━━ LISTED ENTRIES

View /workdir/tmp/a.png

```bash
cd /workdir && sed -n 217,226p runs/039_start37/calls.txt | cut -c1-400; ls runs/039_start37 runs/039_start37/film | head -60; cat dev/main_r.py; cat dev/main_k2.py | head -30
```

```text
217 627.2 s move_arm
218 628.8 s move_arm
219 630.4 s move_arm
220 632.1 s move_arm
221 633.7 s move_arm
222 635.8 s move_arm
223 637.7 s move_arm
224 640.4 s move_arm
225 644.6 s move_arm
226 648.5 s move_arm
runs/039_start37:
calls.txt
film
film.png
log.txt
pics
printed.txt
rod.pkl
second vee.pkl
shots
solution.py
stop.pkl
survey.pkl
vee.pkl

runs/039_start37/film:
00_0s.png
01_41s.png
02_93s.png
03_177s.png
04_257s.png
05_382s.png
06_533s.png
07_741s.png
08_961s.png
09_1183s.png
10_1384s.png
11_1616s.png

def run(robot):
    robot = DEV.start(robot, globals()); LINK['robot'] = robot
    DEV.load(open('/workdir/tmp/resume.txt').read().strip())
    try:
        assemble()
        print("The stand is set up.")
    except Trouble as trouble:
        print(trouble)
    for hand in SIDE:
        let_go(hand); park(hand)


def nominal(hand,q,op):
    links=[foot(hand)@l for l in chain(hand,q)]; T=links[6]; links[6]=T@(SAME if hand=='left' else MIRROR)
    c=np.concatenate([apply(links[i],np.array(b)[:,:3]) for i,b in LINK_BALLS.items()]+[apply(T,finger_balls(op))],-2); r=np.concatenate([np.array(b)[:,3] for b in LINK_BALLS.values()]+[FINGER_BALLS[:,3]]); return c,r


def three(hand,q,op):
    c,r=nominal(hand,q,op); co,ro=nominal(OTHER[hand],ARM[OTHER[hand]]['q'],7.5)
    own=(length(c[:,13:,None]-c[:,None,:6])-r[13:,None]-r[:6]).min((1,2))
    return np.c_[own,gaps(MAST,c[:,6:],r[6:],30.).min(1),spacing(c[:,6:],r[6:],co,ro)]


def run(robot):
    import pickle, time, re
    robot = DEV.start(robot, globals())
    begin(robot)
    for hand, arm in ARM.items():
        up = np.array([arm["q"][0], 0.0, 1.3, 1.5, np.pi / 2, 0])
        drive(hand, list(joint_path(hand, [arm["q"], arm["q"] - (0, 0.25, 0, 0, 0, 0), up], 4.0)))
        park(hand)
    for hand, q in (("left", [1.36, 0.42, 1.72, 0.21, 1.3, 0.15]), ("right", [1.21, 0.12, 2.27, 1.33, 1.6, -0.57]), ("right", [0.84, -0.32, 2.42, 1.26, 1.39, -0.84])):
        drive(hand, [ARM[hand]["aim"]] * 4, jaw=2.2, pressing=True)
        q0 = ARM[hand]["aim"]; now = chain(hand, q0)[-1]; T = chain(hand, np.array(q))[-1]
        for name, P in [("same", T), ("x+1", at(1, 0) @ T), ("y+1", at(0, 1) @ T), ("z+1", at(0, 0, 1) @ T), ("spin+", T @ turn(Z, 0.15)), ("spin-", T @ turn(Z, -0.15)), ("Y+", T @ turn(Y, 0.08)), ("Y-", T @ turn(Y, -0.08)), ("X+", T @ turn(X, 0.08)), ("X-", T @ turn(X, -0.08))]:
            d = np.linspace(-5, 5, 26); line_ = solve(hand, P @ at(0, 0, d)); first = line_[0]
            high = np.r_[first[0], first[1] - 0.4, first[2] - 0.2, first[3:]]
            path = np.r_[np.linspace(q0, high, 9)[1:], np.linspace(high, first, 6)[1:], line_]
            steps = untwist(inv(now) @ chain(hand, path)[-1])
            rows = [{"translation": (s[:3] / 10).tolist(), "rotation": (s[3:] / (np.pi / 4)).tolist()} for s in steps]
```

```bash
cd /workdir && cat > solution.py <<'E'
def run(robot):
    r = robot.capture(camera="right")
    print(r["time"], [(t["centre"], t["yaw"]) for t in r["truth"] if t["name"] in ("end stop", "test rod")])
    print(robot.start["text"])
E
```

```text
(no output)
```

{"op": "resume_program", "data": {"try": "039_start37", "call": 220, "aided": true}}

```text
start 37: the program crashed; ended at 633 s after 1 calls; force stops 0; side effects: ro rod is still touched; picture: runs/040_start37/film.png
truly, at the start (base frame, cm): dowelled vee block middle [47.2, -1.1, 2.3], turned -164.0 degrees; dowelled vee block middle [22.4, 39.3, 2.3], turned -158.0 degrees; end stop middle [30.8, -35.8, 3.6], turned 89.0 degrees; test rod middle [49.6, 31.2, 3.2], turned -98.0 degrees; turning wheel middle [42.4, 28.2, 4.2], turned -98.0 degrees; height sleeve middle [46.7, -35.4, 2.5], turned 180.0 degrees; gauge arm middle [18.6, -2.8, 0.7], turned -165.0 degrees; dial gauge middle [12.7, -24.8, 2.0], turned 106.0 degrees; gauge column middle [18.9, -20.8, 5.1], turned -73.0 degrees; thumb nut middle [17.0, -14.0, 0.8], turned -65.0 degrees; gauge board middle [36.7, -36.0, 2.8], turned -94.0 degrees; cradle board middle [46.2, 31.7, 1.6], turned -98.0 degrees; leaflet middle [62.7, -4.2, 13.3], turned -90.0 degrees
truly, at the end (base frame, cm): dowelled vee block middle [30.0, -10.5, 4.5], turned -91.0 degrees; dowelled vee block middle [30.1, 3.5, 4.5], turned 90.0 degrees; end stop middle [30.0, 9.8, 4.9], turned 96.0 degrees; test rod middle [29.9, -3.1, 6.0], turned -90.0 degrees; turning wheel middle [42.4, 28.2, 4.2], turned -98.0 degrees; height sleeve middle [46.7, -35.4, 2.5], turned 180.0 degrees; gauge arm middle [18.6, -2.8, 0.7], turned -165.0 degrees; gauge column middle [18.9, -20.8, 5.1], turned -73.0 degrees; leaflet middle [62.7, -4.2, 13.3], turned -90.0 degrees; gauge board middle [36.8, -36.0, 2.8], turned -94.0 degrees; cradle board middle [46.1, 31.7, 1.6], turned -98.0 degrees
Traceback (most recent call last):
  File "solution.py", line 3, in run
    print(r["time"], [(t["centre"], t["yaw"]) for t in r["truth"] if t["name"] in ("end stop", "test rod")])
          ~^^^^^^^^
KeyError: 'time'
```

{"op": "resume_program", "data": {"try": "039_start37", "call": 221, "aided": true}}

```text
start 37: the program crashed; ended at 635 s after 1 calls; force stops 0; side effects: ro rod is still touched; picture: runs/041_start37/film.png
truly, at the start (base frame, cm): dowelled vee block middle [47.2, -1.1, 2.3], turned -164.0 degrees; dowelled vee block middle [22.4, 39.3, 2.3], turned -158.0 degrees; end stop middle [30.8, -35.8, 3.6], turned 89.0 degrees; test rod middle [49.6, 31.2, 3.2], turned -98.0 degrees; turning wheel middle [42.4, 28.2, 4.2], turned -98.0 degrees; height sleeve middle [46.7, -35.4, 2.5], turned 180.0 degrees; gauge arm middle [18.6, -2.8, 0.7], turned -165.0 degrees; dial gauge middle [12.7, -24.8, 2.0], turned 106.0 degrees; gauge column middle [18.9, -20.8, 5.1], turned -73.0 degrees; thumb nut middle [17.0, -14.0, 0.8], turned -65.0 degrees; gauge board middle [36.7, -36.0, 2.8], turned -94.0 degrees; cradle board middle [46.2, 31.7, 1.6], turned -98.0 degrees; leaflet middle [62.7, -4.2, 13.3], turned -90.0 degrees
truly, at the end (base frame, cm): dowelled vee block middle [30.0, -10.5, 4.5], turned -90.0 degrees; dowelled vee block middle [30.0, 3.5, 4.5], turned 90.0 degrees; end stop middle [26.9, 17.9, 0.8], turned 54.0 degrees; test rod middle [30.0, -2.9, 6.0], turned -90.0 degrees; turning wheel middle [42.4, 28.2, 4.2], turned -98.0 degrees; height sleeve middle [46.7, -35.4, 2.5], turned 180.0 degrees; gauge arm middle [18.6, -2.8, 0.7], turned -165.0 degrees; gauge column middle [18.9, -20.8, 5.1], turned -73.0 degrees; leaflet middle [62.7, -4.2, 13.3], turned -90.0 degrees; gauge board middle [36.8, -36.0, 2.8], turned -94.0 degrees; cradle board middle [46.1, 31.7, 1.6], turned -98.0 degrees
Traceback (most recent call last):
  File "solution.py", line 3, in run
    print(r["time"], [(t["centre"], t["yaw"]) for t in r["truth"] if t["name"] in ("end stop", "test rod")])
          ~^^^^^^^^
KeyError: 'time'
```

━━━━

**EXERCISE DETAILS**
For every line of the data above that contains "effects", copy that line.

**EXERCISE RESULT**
start 37: the program crashed; ended at 633 s after 1 calls; force stops 0; side effects: ro rod is still touched; picture: runs/040_start37/film.png
start 37: the program crashed; ended at 635 s after 1 calls; force stops 0; side effects: ro rod is still touched; picture: runs/041_start37/film.png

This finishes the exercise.